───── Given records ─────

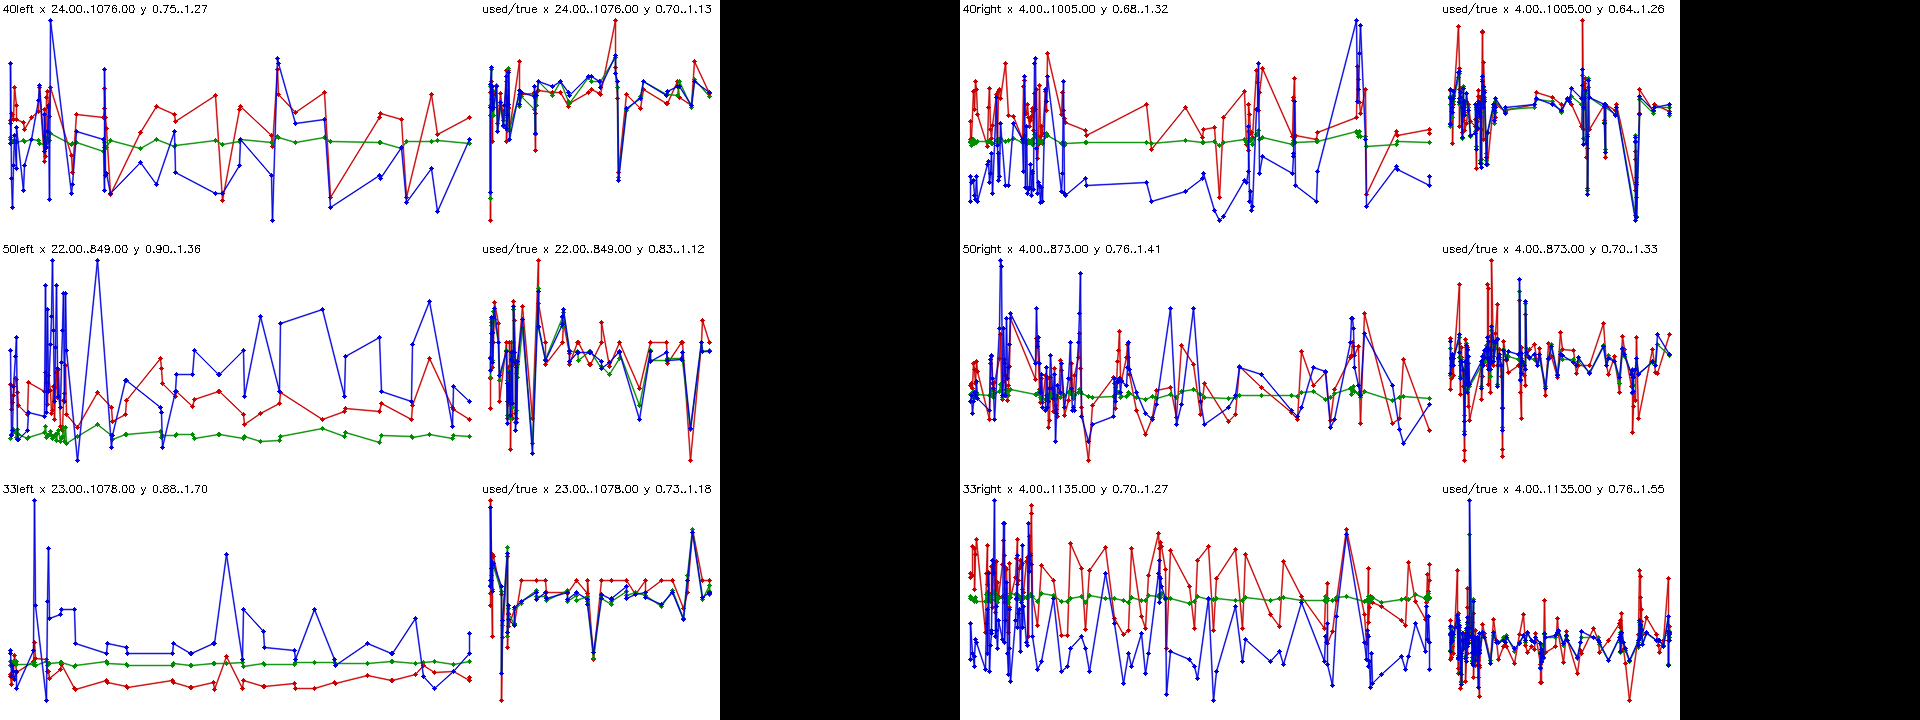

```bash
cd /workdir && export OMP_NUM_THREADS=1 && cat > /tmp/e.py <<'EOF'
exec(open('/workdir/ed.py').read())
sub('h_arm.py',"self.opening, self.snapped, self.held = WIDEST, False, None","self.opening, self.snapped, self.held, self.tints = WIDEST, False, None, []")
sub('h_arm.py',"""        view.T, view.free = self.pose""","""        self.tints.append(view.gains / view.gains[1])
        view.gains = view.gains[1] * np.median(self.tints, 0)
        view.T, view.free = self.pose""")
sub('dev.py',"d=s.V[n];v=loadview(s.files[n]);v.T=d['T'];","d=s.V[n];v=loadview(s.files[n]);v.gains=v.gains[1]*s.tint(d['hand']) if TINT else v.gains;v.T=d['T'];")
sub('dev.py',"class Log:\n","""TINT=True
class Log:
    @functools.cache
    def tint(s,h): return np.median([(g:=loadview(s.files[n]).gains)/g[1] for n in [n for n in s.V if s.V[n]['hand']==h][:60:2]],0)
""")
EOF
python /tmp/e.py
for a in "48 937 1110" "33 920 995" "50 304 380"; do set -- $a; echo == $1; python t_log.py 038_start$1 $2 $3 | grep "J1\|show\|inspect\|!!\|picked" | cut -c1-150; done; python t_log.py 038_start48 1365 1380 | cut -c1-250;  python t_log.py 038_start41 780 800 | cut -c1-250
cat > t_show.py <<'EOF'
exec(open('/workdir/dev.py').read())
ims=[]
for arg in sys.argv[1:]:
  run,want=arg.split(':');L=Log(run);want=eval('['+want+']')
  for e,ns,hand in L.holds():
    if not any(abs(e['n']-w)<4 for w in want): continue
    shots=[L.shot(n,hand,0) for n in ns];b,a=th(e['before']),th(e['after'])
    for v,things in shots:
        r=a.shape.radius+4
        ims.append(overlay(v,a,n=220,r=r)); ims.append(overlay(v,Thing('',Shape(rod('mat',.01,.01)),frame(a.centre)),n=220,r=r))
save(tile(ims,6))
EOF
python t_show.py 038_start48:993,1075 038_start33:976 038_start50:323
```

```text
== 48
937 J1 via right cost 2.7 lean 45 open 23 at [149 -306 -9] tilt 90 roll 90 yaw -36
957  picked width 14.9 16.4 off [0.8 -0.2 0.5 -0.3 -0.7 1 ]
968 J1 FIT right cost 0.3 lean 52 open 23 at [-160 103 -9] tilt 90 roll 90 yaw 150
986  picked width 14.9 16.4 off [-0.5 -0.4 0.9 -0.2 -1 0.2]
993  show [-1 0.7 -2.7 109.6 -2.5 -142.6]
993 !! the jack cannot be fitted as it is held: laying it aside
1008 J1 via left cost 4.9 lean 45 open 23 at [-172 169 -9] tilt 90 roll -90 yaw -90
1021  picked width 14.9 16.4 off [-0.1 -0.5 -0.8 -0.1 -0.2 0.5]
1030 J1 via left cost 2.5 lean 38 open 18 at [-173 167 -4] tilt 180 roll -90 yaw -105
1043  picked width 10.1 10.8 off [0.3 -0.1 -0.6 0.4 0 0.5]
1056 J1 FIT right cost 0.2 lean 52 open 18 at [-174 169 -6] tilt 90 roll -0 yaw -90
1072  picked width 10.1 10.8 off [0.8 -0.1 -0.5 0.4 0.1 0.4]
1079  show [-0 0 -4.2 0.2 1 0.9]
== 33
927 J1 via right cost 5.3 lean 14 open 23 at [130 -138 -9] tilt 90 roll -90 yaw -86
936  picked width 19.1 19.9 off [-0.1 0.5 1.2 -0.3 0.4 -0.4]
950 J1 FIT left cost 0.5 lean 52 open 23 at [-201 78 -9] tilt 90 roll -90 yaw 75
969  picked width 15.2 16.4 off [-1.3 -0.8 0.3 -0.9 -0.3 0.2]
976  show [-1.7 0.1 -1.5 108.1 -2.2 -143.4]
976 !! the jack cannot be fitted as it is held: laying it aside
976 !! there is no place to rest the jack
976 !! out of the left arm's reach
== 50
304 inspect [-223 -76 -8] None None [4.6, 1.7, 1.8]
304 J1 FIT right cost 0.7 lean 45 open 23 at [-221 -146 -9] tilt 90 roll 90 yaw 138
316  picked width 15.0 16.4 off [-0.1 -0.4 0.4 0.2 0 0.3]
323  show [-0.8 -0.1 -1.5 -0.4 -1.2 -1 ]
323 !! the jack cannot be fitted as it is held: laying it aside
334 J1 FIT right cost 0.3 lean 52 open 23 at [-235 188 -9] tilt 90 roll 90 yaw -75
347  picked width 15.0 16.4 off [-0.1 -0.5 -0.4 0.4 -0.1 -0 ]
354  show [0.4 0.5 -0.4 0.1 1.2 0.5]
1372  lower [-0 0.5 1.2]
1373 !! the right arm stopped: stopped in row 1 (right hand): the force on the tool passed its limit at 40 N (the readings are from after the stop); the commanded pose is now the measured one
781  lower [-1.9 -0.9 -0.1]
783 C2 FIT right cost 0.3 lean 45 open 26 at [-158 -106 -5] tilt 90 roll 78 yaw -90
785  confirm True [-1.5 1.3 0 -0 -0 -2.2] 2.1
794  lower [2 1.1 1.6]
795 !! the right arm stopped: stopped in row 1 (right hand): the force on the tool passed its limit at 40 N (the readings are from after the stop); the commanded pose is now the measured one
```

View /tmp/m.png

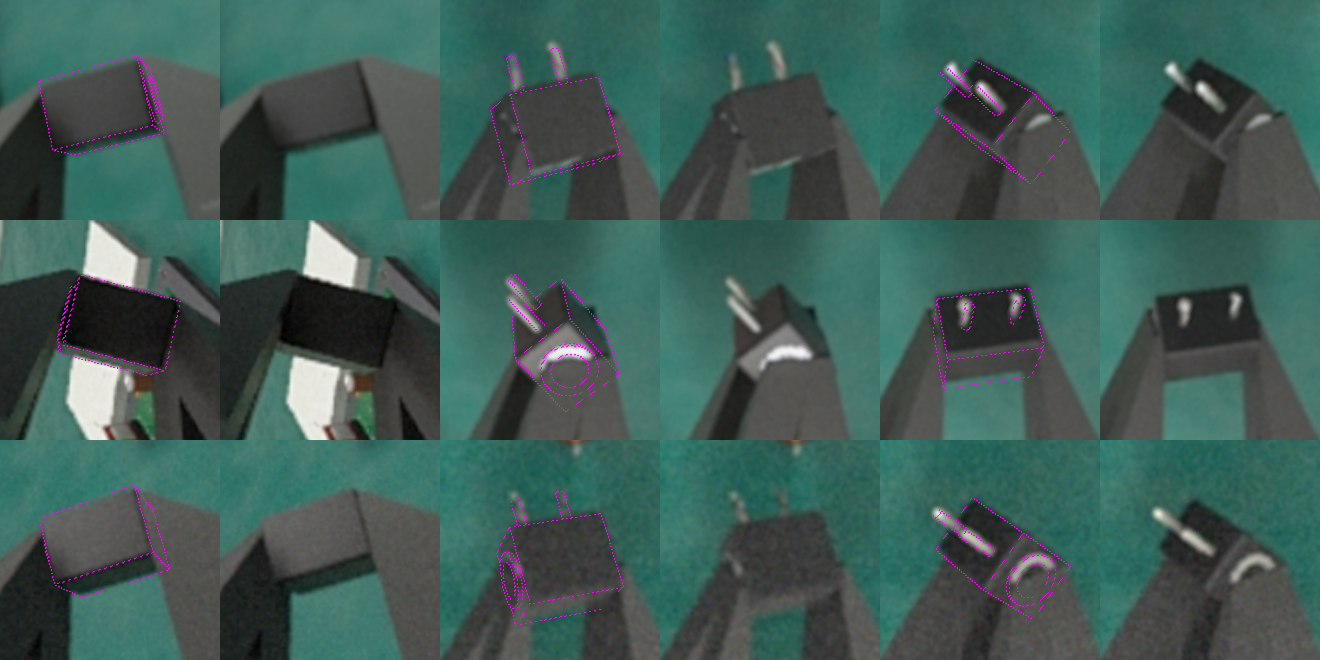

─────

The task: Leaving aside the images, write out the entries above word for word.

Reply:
```bash
cd /workdir && export OMP_NUM_THREADS=1 && cat > /tmp/e.py <<'EOF'
exec(open('/workdir/ed.py').read())
sub('h_arm.py',"self.opening, self.snapped, self.held = WIDEST, False, None","self.opening, self.snapped, self.held, self.tints = WIDEST, False, None, []")
sub('h_arm.py',"""        view.T, view.free = self.pose""","""        self.tints.append(view.gains / view.gains[1])
        view.gains = view.gains[1] * np.median(self.tints, 0)
        view.T, view.free = self.pose""")
sub('dev.py',"d=s.V[n];v=loadview(s.files[n]);v.T=d['T'];","d=s.V[n];v=loadview(s.files[n]);v.gains=v.gains[1]*s.tint(d['hand']) if TINT else v.gains;v.T=d['T'];")
sub('dev.py',"class Log:\n","""TINT=True
class Log:
    @functools.cache
    def tint(s,h): return np.median([(g:=loadview(s.files[n]).gains)/g[1] for n in [n for n in s.V if s.V[n]['hand']==h][:60:2]],0)
""")
EOF
python /tmp/e.py
for a in "48 937 1110" "33 920 995" "50 304 380"; do set -- $a; echo == $1; python t_log.py 038_start$1 $2 $3 | grep "J1\|show\|inspect\|!!\|picked" | cut -c1-150; done; python t_log.py 038_start48 1365 1380 | cut -c1-250;  python t_log.py 038_start41 780 800 | cut -c1-250
cat > t_show.py <<'EOF'
exec(open('/workdir/dev.py').read())
ims=[]
for arg in sys.argv[1:]:
  run,want=arg.split(':');L=Log(run);want=eval('['+want+']')
  for e,ns,hand in L.holds():
    if not any(abs(e['n']-w)<4 for w in want): continue
    shots=[L.shot(n,hand,0) for n in ns];b,a=th(e['before']),th(e['after'])
    for v,things in shots:
        r=a.shape.radius+4
        ims.append(overlay(v,a,n=220,r=r)); ims.append(overlay(v,Thing('',Shape(rod('mat',.01,.01)),frame(a.centre)),n=220,r=r))
save(tile(ims,6))
EOF
python t_show.py 038_start48:993,1075 038_start33:976 038_start50:323
```

```text
== 48
937 J1 via right cost 2.7 lean 45 open 23 at [149 -306 -9] tilt 90 roll 90 yaw -36
957  picked width 14.9 16.4 off [0.8 -0.2 0.5 -0.3 -0.7 1 ]
968 J1 FIT right cost 0.3 lean 52 open 23 at [-160 103 -9] tilt 90 roll 90 yaw 150
986  picked width 14.9 16.4 off [-0.5 -0.4 0.9 -0.2 -1 0.2]
993  show [-1 0.7 -2.7 109.6 -2.5 -142.6]
993 !! the jack cannot be fitted as it is held: laying it aside
1008 J1 via left cost 4.9 lean 45 open 23 at [-172 169 -9] tilt 90 roll -90 yaw -90
1021  picked width 14.9 16.4 off [-0.1 -0.5 -0.8 -0.1 -0.2 0.5]
1030 J1 via left cost 2.5 lean 38 open 18 at [-173 167 -4] tilt 180 roll -90 yaw -105
1043  picked width 10.1 10.8 off [0.3 -0.1 -0.6 0.4 0 0.5]
1056 J1 FIT right cost 0.2 lean 52 open 18 at [-174 169 -6] tilt 90 roll -0 yaw -90
1072  picked width 10.1 10.8 off [0.8 -0.1 -0.5 0.4 0.1 0.4]
1079  show [-0 0 -4.2 0.2 1 0.9]
== 33
927 J1 via right cost 5.3 lean 14 open 23 at [130 -138 -9] tilt 90 roll -90 yaw -86
936  picked width 19.1 19.9 off [-0.1 0.5 1.2 -0.3 0.4 -0.4]
950 J1 FIT left cost 0.5 lean 52 open 23 at [-201 78 -9] tilt 90 roll -90 yaw 75
969  picked width 15.2 16.4 off [-1.3 -0.8 0.3 -0.9 -0.3 0.2]
976  show [-1.7 0.1 -1.5 108.1 -2.2 -143.4]
976 !! the jack cannot be fitted as it is held: laying it aside
976 !! there is no place to rest the jack
976 !! out of the left arm's reach
== 50
304 inspect [-223 -76 -8] None None [4.6, 1.7, 1.8]
304 J1 FIT right cost 0.7 lean 45 open 23 at [-221 -146 -9] tilt 90 roll 90 yaw 138
316  picked width 15.0 16.4 off [-0.1 -0.4 0.4 0.2 0 0.3]
323  show [-0.8 -0.1 -1.5 -0.4 -1.2 -1 ]
323 !! the jack cannot be fitted as it is held: laying it aside
334 J1 FIT right cost 0.3 lean 52 open 23 at [-235 188 -9] tilt 90 roll 90 yaw -75
347  picked width 15.0 16.4 off [-0.1 -0.5 -0.4 0.4 -0.1 -0 ]
354  show [0.4 0.5 -0.4 0.1 1.2 0.5]
1372  lower [-0 0.5 1.2]
1373 !! the right arm stopped: stopped in row 1 (right hand): the force on the tool passed its limit at 40 N (the readings are from after the stop); the commanded pose is now the measured one
781  lower [-1.9 -0.9 -0.1]
783 C2 FIT right cost 0.3 lean 45 open 26 at [-158 -106 -5] tilt 90 roll 78 yaw -90
785  confirm True [-1.5 1.3 0 -0 -0 -2.2] 2.1
794  lower [2 1.1 1.6]
795 !! the right arm stopped: stopped in row 1 (right hand): the force on the tool passed its limit at 40 N (the readings are from after the stop); the commanded pose is now the measured one
```

View /tmp/m.png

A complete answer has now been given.